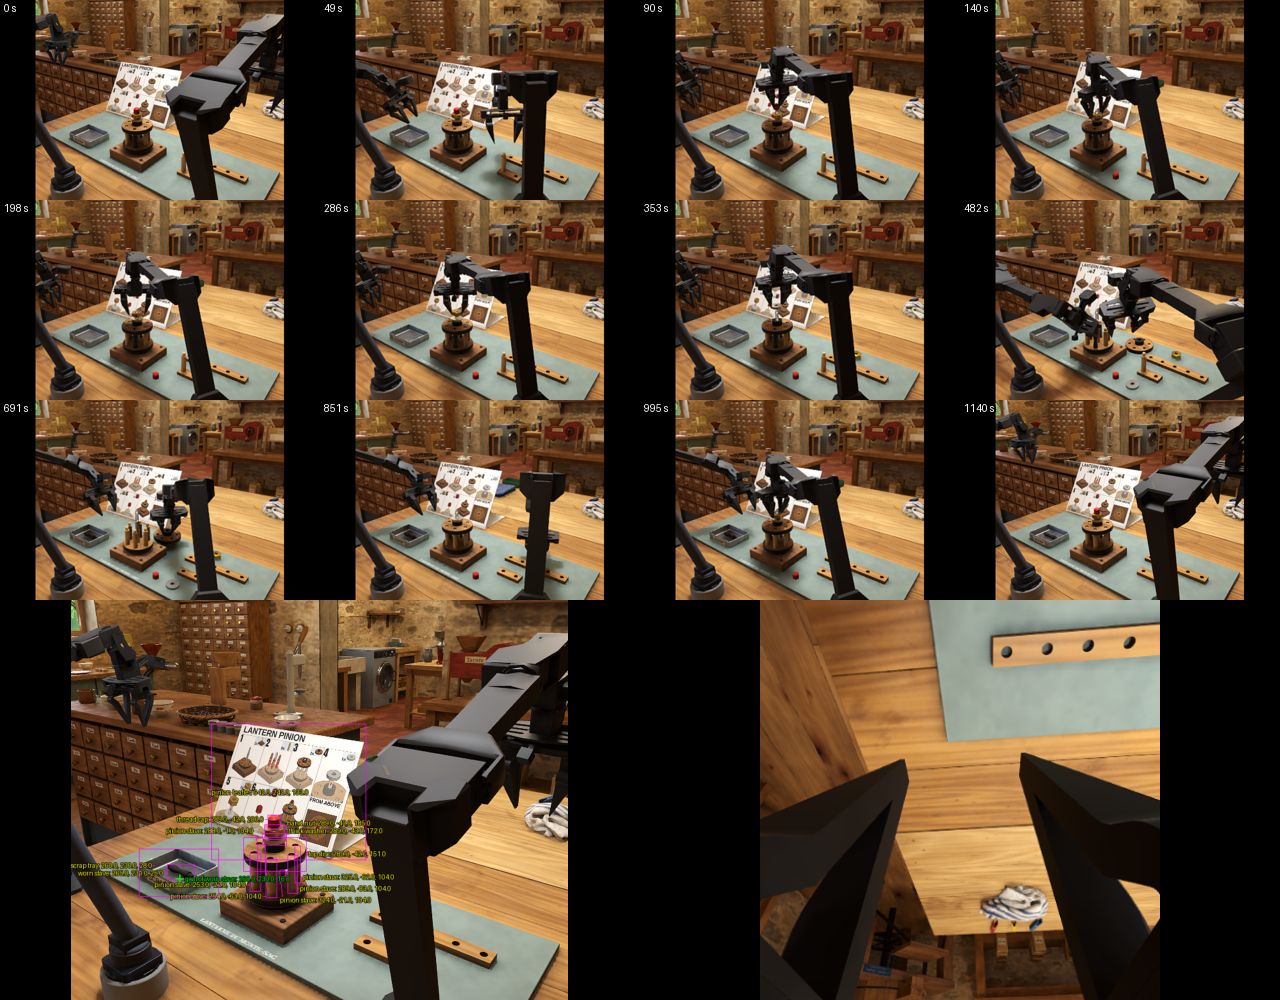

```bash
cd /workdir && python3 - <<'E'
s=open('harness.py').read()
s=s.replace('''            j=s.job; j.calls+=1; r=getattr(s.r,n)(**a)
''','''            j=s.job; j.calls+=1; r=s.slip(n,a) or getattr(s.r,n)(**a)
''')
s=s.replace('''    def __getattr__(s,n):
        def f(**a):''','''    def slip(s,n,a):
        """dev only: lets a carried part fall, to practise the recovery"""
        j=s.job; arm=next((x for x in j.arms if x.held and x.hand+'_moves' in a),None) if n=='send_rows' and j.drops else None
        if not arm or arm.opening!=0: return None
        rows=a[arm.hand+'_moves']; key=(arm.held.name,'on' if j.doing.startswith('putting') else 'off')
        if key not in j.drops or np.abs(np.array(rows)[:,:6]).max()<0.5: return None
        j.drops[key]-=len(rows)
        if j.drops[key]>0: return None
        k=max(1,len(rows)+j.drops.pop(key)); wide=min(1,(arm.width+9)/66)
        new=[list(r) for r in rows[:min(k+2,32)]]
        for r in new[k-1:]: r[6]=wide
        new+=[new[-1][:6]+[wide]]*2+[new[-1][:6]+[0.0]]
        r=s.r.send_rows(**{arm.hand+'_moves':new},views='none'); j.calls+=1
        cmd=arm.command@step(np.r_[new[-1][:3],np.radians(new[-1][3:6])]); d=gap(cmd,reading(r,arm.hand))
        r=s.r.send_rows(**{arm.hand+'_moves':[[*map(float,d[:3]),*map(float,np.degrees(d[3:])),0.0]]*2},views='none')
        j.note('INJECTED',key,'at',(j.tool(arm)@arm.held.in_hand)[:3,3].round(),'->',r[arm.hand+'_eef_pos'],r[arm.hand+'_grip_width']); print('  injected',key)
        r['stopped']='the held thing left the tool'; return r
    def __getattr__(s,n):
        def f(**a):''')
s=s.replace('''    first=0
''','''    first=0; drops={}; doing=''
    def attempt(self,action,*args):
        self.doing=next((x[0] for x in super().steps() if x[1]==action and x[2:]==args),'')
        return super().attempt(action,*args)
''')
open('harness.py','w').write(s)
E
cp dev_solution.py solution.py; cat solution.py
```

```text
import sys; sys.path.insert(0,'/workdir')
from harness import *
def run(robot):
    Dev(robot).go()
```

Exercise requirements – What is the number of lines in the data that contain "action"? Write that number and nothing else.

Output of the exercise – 3